In my latest post, I recapped on the previous posts and started to take Integration from a business point of view. I'll continue to do that here, and try to mix in technical details without it getting too confusing. Wish me luck!
Here's the conversation again:
- Hey Tom! What did the Red Sox do last night?
- Dunno, didn't watch the game, haven't read the papers. Try Hank
- Hey Hank! Did you watch the Red Sox game last night? What's the score?
- Oh man it was quite a game. Lots of excitement, bases loaded with two down, but they scraped it at 15-13
This conversation could happen anywhere, and any time. You've probably created an image in your head that this is in an office or public place, and the person sits close to Tom and Hank.
That is one option - but there are many others:
- The conversation is not real-time, but takes a few minutes, hours or even days
- The people aren't located in the same room or place
- The people don't speak to each other, but use different media: SMS, tweets, IM; even a quick call or email could be feasible here
Would any of that change anything to the content of this conversation? Well obviously the last one doesn't fit in one tweet, but it would in two - other than that, nothing should change, of course. Right? Right.
It would be odder than odd to change anything to the conversation here, just because you're using a different medium.
And it would be even more odd, to change it now, wait for a few years without the medium itself changing, and then having to change it again - wouldn't that be so? Yet that's what the REST fundamentalists advise - and in 5 years or so there will be another "invention", and other people, or the same-ish, who now praise the new new New Black.
REST assured that the majority of those people advocated SOAP a decade ago, for the same lack of (business) reasons
In my eyes, most if not all of these are amateurs who have little to none experience in the field of Integration, and probably all come from one environment: one ERP package, one programming language, one operating system - well maybe 1.5, or even 2 at best
What would make sense? It would make sense that the I's in the picture, the Enterprise Functions, remain unchanged -in essence- while being exposed to the "device layer".

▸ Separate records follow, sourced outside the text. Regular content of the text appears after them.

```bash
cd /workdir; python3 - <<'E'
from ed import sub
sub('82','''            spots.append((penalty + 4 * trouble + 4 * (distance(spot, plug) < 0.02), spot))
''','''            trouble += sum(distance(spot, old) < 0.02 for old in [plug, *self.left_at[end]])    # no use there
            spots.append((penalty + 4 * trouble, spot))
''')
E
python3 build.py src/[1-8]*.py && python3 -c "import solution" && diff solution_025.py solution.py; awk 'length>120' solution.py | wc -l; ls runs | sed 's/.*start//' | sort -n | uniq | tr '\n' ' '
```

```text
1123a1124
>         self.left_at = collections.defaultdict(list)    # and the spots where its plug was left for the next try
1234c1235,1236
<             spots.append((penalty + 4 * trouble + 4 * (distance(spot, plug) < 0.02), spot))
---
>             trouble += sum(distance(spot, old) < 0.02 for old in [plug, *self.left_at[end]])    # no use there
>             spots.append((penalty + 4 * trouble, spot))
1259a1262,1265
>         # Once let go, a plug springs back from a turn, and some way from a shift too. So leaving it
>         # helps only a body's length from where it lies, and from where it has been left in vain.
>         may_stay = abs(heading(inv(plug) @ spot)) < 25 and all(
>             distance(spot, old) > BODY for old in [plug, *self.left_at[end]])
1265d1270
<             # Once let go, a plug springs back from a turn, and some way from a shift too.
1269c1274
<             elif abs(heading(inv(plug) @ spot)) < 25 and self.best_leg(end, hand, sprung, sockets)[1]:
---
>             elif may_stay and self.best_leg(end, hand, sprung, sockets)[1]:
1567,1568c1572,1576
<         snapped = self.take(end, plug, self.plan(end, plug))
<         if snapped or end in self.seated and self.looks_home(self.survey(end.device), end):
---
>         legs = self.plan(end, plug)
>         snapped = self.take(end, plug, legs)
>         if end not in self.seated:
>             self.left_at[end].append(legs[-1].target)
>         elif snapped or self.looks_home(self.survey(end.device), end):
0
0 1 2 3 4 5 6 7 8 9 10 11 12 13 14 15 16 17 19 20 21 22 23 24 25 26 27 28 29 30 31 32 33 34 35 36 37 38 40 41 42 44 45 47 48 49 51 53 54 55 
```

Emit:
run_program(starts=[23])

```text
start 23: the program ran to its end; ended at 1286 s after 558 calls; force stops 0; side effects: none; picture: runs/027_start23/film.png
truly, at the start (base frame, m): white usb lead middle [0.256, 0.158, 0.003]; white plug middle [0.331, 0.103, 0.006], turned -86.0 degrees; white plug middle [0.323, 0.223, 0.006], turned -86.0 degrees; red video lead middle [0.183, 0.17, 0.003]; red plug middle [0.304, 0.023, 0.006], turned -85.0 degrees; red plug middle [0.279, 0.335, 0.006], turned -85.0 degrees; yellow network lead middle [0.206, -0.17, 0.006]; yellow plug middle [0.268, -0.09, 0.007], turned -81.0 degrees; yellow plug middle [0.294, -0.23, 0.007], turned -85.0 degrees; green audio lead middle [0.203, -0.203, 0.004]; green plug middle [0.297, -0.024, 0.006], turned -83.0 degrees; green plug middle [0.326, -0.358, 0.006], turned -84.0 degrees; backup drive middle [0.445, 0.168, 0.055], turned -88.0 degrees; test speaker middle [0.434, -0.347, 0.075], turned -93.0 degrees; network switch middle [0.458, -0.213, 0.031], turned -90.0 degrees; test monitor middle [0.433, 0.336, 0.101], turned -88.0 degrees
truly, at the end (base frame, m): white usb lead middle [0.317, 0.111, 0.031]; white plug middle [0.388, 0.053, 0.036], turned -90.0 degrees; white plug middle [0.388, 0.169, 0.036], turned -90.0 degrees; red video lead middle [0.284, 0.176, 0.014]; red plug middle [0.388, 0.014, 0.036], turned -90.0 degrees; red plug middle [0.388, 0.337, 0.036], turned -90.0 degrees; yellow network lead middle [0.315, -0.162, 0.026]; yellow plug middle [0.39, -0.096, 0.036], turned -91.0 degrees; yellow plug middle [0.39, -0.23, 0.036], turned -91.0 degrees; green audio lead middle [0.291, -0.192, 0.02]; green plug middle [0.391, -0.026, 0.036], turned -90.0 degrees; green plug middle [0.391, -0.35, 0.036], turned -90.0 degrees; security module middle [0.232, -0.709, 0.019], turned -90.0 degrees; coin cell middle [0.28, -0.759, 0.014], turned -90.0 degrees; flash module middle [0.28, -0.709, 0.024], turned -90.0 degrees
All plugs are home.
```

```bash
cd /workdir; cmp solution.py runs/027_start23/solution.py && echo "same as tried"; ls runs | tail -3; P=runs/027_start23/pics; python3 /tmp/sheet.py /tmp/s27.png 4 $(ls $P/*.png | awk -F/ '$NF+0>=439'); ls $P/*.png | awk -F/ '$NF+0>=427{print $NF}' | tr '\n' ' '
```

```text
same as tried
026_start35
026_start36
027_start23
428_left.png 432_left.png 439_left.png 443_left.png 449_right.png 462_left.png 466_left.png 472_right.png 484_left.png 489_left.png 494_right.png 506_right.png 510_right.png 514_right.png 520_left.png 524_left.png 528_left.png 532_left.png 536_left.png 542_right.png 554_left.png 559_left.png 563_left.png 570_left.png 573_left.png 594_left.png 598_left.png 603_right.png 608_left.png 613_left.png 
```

It would mean that you can have the same conversation across any medium: real-life interaction, phone (landline or mobile), social media, text, fax, telex, whatever. Makes sense? Please shout out if you don't think so
Now, into the technical depths of one of these scenarios
Take the mobile device, for example: that would probably be a client-server scenario where the mobile requests an Enterprise Function. For old phones that would be GPRS (offered by GSM) and for modern, WCDMA and HSDPA are offered by UMTS. Those are the physical networks these devices live in, yet doesn't mean they can't use transport protocols like FTP, HTTP, and so on.
So, at least 4 protocols there you can or even should support if you want to "go mobile", i.e. gain market share by embracing the mobile model.
So how about the syntax of "mobile messages"?
Well, anything goes really, doesn't it? What is the syntax Angry Birds uses, or Wordfeud, or Draw Something? You don't know, do you? What if you would love to tap into those mega-favourites?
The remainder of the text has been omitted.